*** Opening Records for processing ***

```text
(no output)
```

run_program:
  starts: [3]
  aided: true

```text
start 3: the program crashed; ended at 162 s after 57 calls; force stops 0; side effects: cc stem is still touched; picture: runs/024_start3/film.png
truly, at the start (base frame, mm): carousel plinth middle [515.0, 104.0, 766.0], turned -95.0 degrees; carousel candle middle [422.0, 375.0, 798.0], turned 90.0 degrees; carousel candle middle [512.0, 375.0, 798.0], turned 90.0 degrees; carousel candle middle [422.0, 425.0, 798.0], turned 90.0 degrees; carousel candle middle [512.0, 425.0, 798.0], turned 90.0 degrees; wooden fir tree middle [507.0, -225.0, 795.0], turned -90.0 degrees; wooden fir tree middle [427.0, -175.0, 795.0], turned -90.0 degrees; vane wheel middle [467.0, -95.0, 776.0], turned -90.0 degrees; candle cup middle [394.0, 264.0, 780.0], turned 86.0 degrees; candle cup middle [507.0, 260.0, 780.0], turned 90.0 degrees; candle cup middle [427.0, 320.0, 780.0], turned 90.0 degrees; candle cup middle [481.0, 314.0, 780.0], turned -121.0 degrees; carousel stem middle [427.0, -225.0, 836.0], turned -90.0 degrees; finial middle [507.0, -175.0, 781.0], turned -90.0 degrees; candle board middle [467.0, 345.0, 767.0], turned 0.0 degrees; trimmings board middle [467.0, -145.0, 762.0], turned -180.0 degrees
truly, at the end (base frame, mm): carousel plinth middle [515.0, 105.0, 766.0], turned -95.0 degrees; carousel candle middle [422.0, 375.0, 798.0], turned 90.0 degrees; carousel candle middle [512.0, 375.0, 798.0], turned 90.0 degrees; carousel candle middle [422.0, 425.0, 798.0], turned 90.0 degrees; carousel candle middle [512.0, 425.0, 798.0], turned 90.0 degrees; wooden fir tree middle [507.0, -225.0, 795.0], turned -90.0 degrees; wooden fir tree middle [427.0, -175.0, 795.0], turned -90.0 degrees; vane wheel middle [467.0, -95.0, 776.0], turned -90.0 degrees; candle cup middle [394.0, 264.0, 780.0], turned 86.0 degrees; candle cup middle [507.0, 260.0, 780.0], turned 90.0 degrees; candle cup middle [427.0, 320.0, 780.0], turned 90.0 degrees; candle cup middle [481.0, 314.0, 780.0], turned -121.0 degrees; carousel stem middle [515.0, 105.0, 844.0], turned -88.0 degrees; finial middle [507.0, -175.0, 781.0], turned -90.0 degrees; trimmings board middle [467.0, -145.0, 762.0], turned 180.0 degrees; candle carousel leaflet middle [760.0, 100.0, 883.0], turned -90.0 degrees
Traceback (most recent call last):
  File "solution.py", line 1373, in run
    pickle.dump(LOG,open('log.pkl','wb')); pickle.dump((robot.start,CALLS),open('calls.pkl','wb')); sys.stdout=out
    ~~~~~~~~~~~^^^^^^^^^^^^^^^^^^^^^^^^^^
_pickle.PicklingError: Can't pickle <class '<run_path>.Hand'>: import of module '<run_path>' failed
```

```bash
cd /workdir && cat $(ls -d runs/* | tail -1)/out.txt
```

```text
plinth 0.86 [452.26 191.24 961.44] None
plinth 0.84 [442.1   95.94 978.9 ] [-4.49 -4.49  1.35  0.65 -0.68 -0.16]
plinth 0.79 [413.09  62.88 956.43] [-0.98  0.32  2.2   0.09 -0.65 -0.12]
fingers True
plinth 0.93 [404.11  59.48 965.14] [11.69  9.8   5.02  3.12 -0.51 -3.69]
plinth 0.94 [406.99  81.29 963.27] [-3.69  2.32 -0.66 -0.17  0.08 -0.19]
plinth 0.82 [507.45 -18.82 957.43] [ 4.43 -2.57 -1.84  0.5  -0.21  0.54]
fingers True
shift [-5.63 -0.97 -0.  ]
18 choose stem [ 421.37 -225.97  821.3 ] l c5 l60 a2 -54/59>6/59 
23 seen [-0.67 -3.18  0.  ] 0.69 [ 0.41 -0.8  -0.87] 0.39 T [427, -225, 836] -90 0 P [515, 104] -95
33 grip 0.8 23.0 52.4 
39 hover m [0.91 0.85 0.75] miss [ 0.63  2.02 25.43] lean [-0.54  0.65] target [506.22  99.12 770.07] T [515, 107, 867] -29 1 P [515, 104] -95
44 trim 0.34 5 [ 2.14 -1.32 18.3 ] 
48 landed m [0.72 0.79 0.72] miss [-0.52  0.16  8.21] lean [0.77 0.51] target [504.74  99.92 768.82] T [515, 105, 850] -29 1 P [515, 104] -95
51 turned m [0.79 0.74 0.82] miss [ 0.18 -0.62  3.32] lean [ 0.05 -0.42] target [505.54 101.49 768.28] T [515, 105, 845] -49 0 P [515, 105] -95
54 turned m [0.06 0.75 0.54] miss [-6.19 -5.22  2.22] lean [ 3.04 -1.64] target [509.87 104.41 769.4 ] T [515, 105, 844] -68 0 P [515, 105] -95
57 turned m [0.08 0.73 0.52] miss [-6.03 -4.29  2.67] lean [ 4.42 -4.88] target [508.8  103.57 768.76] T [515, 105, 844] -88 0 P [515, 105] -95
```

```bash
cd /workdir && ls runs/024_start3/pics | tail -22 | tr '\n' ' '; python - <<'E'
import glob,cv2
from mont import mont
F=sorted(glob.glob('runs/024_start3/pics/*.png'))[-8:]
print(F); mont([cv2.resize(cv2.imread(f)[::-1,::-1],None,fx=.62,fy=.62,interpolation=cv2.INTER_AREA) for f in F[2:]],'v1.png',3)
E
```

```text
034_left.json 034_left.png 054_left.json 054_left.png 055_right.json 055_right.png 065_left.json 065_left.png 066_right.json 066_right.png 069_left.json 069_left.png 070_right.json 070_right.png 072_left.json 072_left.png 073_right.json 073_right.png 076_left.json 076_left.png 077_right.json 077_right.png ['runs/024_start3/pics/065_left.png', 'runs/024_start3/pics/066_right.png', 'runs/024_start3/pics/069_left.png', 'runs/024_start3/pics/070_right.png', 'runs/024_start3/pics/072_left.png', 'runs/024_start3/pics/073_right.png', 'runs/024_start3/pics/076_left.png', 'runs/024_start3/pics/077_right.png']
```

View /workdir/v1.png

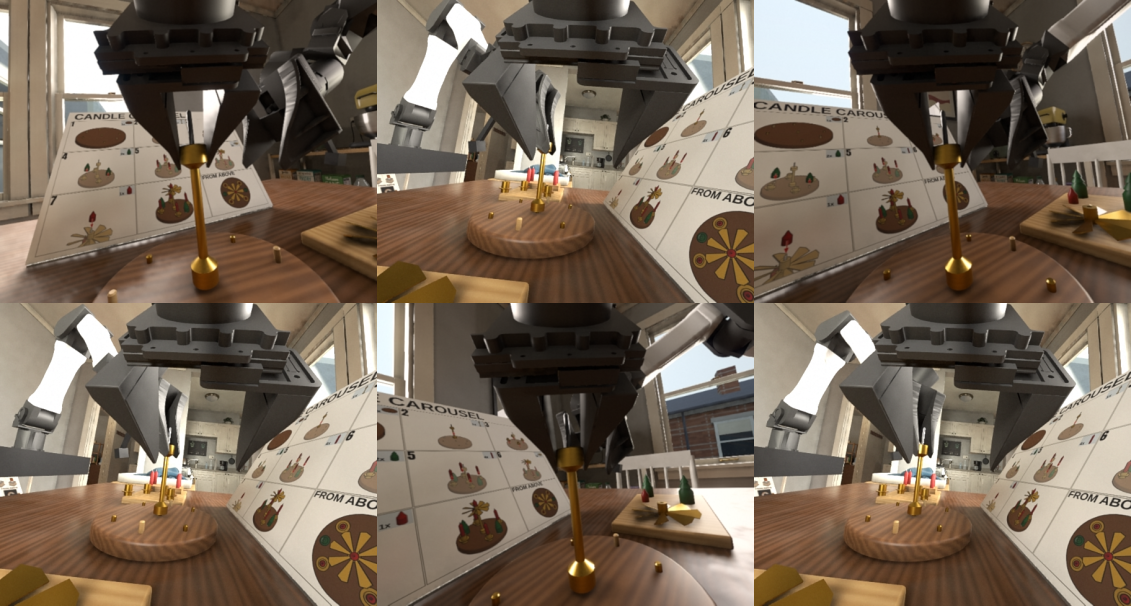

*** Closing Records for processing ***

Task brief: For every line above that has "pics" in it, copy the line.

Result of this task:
cd /workdir && ls runs/024_start3/pics | tail -22 | tr '\n' ' '; python - <<'E'
F=sorted(glob.glob('runs/024_start3/pics/*.png'))[-8:]
034_left.json 034_left.png 054_left.json 054_left.png 055_right.json 055_right.png 065_left.json 065_left.png 066_right.json 066_right.png 069_left.json 069_left.png 070_right.json 070_right.png 072_left.json 072_left.png 073_right.json 073_right.png 076_left.json 076_left.png 077_right.json 077_right.png ['runs/024_start3/pics/065_left.png', 'runs/024_start3/pics/066_right.png', 'runs/024_start3/pics/069_left.png', 'runs/024_start3/pics/070_right.png', 'runs/024_start3/pics/072_left.png', 'runs/024_start3/pics/073_right.png', 'runs/024_start3/pics/076_left.png', 'runs/024_start3/pics/077_right.png']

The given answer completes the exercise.